Abstract:
A protective garment comprises layers of material forming an outer shell so as to protect a wearer of the garment from heat exposure. A thermal insulation padding is attached to the layers so as to be concealed from direct exposure to the environment by the outer shell. The thermal insulation padding has a panel with a longitudinal dimension and bumps of material along the longitudinal dimension formed by pleats in the panel, whereby the thermal insulation padding provides additional insulation to the wearer below the outer shell. A method for securing a thermal insulation padding on a liner of a protective garment is also provided.

Description:
BACKGROUND OF THE INVENTION  
       [0001]     1. Field of the Invention  
         [0002]     The present invention relates to protective garments such as firefighter garments and, more particularly, to the various layers of material used in the constitution of the protective garments.  

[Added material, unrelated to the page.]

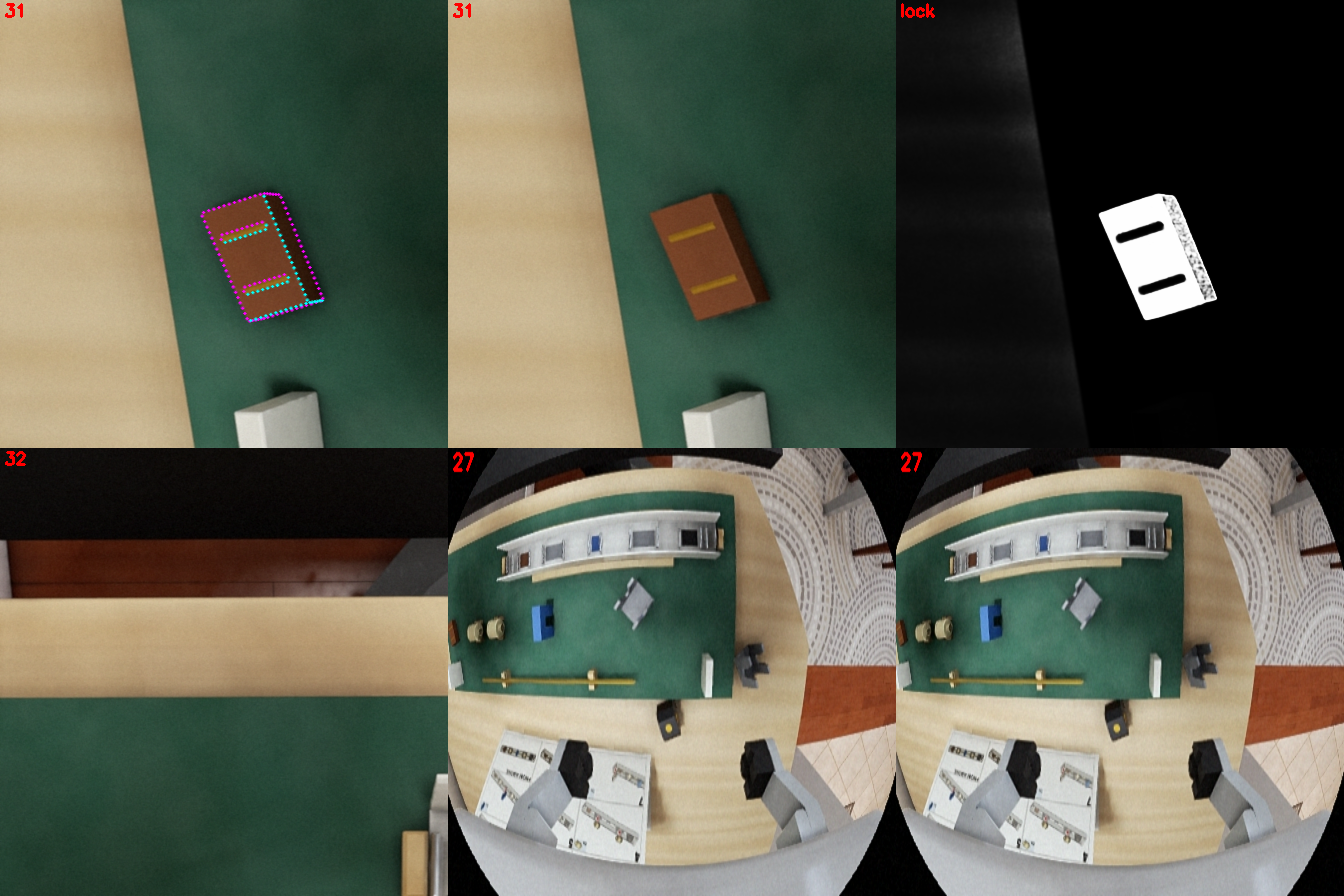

         [0003]     2. Background Art  
         [0004]     Few working environments are as hostile as that of firefighters. In addition to the extreme heat from combustion/smoldering, a firefighter may be subjected to a variety of hazards: steam, pressurized water jet, falling debris—often burning, etc.  
         [0005]     Therefore, protective garments used in firefighting must protect the firefighter from such extreme conditions. On the other hand, due to the nature of their job, firefighters must be capable of moving relatively freely to perform physically intensive actions. A firefighter may be required to break through some doors or walls, lift or displace objects, carry people in rescue situations, as well as maneuver a high-pressure water hose.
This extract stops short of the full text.